As in other years, the 2009 James Beard Award nominees include an impressive showing of chefs doing unapologetically ethnic food: Vikram Sunderman turns out delicate palak chaat at Washington, D.C.'s award-winning Indian restaurant Rasika; at Philadelphia's Zahav, Israeli-born chef Michael Solomonov adds grace notes of allspice to raw ground lamb; and Thai chef Arun Sampanthavivat upscales lemongrass and yellow bean paste for Chicago tables.

I hope this year at least one of them wins. In the past, "ethnic" winners have tended to be safe or hyphenated choices: the bold Italian cuisine of superstar chef Mario Batali; the Asian-accented dishes of New York's David Chang; the French-California offerings of San Francisco's Traci Des Jardins.

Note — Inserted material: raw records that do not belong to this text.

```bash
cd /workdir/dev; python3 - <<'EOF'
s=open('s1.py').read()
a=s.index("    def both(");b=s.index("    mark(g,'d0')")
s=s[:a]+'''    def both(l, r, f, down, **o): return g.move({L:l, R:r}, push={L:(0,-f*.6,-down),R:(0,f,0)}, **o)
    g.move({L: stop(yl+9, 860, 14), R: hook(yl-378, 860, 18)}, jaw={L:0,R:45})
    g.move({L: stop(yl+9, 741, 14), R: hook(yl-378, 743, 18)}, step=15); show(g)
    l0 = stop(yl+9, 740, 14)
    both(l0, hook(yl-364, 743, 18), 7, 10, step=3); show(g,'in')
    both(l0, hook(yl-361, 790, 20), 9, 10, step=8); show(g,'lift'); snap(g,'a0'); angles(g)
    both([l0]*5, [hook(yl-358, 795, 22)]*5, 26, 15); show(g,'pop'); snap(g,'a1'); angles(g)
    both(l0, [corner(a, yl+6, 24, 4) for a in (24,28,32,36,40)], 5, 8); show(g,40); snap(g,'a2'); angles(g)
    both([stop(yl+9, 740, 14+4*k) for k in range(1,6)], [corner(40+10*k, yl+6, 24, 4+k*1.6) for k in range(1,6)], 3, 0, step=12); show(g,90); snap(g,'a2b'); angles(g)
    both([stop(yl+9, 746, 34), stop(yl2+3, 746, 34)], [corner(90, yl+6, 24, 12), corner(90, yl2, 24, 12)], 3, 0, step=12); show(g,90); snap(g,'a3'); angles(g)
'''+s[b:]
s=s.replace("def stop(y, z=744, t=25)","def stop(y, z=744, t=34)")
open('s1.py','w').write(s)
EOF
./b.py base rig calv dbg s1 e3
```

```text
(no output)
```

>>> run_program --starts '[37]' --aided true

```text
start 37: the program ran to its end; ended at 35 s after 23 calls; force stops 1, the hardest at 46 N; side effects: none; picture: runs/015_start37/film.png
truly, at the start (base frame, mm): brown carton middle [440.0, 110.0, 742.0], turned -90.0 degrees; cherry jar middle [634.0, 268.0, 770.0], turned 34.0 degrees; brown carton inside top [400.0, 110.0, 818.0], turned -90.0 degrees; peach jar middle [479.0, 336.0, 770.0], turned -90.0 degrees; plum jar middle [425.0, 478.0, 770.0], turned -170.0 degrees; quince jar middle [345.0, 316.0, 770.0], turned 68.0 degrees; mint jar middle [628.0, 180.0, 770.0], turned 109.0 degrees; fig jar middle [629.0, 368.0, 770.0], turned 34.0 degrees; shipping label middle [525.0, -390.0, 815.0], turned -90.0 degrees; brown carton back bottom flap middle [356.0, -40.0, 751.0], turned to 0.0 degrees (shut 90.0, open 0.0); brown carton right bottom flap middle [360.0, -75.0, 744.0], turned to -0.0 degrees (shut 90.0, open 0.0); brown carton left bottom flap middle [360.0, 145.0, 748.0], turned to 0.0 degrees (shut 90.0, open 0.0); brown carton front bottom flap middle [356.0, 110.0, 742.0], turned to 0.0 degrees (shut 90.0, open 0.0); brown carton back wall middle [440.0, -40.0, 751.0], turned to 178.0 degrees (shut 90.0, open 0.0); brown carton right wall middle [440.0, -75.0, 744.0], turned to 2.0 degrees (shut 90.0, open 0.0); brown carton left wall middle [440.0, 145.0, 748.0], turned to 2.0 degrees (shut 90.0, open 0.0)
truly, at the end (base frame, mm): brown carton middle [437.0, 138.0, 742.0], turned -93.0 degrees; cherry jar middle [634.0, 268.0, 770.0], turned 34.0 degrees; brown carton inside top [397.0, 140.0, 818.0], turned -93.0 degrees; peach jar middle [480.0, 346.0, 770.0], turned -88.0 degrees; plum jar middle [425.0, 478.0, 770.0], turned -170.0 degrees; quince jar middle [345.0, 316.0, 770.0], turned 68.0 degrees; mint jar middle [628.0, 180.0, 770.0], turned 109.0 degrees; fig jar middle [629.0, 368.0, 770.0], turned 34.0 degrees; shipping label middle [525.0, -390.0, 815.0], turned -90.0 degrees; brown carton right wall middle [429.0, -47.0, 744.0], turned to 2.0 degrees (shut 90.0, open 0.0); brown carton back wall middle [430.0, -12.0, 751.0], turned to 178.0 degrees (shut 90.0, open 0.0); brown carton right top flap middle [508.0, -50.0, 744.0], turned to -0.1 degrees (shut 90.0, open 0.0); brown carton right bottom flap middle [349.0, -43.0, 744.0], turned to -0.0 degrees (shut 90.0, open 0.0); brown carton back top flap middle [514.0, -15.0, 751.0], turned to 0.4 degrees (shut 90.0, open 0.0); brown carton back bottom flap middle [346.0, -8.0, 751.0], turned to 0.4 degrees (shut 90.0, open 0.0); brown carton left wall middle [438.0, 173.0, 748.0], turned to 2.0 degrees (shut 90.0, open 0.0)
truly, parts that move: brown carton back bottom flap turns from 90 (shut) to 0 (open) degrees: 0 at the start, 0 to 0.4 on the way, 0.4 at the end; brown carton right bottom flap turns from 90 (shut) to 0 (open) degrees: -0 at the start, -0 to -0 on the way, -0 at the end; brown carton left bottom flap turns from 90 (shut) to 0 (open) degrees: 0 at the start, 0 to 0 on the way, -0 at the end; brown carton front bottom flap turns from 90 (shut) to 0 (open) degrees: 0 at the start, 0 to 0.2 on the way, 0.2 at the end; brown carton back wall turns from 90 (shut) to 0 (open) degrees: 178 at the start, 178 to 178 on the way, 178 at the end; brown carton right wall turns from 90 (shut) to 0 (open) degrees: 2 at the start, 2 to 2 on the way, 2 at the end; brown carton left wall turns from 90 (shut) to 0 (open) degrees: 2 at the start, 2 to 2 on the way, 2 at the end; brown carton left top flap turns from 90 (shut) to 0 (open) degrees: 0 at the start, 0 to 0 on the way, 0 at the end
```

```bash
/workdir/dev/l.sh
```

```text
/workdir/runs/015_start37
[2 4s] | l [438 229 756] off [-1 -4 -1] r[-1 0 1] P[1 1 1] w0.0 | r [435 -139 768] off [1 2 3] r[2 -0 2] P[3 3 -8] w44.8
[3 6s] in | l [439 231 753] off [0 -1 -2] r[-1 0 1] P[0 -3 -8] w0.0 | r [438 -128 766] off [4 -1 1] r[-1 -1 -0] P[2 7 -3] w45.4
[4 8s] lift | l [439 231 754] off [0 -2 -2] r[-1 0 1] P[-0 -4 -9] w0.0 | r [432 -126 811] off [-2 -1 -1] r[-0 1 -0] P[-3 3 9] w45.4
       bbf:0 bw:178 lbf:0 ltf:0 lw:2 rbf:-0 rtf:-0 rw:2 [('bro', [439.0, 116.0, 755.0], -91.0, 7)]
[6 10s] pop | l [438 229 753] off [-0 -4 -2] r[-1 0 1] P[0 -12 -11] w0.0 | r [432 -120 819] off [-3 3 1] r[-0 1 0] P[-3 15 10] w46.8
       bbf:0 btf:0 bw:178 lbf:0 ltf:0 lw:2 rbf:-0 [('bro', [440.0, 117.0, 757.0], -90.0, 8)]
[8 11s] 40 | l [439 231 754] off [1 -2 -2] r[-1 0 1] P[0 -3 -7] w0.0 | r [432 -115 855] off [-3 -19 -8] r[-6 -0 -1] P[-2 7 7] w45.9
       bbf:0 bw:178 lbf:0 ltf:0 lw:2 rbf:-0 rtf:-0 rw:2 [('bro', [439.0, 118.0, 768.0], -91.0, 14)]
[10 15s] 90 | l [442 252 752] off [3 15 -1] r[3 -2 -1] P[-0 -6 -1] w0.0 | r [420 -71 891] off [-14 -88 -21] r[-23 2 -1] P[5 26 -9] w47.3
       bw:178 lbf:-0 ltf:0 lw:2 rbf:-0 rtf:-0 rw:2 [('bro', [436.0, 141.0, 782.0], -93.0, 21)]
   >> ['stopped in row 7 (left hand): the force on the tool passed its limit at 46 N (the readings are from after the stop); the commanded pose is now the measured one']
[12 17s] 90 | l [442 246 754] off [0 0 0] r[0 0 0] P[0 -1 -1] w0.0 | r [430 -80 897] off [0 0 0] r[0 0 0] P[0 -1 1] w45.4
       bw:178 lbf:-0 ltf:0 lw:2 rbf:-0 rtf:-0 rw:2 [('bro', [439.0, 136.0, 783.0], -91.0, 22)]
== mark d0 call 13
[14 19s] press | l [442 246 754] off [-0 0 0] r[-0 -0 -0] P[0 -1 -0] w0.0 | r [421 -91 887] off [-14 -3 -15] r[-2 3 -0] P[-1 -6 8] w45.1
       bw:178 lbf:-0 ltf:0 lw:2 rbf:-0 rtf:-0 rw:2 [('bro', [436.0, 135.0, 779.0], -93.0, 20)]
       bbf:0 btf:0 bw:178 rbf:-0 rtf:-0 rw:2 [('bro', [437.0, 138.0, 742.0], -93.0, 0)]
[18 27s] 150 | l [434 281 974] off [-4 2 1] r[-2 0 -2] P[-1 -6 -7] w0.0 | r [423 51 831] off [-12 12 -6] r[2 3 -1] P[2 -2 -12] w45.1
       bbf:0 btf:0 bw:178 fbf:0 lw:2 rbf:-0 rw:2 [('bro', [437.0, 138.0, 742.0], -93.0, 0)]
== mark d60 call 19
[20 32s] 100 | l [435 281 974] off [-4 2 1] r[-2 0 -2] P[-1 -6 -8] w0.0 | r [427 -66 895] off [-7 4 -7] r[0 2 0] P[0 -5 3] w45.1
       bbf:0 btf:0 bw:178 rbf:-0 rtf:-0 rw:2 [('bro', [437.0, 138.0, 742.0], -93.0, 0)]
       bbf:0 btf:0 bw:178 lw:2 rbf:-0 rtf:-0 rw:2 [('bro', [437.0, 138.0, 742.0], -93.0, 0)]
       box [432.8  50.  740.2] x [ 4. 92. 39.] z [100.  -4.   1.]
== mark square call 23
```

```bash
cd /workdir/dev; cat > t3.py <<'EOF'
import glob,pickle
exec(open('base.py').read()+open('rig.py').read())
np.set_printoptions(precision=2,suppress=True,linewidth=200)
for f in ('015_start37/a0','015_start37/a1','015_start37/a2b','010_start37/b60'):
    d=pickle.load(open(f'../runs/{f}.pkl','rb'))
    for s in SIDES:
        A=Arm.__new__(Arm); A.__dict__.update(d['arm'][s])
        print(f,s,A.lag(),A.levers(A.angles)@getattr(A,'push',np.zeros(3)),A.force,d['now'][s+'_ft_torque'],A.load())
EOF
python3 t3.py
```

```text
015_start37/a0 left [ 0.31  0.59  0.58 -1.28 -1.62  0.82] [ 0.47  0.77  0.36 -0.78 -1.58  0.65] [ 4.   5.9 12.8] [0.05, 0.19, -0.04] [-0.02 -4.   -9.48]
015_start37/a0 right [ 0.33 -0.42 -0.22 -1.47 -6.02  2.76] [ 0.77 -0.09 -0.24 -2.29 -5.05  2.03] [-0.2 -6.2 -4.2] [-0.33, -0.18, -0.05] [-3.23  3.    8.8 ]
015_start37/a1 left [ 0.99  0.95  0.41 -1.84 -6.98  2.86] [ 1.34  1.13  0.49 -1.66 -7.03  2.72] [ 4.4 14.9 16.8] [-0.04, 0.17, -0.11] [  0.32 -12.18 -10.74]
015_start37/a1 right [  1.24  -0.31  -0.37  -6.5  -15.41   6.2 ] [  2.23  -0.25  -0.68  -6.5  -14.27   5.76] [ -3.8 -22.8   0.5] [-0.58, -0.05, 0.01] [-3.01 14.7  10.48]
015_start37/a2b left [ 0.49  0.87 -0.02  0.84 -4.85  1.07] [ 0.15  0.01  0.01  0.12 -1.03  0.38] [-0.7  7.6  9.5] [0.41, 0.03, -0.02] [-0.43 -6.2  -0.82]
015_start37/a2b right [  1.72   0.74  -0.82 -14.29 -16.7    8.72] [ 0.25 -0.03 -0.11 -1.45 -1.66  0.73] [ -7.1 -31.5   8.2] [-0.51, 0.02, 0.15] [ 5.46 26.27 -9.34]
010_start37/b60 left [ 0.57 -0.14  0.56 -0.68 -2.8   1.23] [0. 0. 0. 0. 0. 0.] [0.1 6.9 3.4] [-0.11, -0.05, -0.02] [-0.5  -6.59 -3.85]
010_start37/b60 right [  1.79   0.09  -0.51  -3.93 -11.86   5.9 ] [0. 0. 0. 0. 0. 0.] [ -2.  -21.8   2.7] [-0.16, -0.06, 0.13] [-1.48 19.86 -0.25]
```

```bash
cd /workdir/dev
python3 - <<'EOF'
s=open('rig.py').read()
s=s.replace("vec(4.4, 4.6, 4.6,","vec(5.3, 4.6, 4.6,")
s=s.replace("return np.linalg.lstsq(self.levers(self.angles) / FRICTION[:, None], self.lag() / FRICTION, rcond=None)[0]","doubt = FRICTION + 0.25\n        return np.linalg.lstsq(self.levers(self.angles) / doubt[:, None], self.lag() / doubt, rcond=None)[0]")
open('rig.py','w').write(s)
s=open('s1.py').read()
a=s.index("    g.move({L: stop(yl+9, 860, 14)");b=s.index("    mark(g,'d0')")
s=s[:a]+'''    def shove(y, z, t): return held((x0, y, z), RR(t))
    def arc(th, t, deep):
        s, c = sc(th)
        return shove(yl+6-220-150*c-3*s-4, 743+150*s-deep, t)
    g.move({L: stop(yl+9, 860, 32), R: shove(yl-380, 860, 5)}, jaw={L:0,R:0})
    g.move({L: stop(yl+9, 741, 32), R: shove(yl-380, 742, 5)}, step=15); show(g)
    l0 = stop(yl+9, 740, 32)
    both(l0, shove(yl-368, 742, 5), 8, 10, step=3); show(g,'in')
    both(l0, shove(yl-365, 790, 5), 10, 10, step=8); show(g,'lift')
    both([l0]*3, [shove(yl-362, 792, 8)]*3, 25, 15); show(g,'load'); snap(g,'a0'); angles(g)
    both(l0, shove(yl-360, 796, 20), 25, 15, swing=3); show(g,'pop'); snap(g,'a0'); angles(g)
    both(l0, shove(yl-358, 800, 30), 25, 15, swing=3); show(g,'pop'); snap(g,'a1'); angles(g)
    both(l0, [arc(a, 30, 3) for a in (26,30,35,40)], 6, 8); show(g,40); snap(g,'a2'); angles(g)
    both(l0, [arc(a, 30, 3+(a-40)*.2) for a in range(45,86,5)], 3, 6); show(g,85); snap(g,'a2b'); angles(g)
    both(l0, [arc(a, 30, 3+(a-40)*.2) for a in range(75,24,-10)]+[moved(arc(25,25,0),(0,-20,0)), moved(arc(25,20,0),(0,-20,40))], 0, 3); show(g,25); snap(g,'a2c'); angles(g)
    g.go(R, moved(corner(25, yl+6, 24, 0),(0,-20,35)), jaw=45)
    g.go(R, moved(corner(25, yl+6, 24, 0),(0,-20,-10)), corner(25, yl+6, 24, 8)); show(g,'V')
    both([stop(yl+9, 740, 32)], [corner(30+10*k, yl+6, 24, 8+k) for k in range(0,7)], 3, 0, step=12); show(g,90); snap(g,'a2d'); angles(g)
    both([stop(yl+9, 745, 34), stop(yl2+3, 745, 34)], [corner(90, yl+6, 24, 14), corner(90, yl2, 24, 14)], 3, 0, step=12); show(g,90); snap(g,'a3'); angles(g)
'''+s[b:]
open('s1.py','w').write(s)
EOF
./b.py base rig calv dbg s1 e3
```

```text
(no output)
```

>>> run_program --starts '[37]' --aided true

Why have the awards shied away from the overtly ethnic? Maybe these chefs weren't the best in their category. Maybe there were political or cultural undertones that influence the way we think of these cuisines. Or maybe the American palate just can't fully commit to flavors like tamarind and zatar.

Let's remember that spaghetti was once considered "ethnic" food. And that even the most adventurous American diners took a while to accept raw tuna -- or any tuna outside the can -- as part of a meal. It's been said that you eat first with your eyes. But people also eat with their hearts and minds. And the way you feel about a particular culture or people will influence what you believe about -- and what you taste in -- their food.

Maybe its time for the Beards to take a cue from the other Oscars and honor their own Slumdog Millionaires. To graduate unvarnished cuisines like Indian and Middle Eastern from the strip mall into the canon. To make palak chaat and kibbe naya the new pasta primavera. And to move the country forward from who we've been to who we are.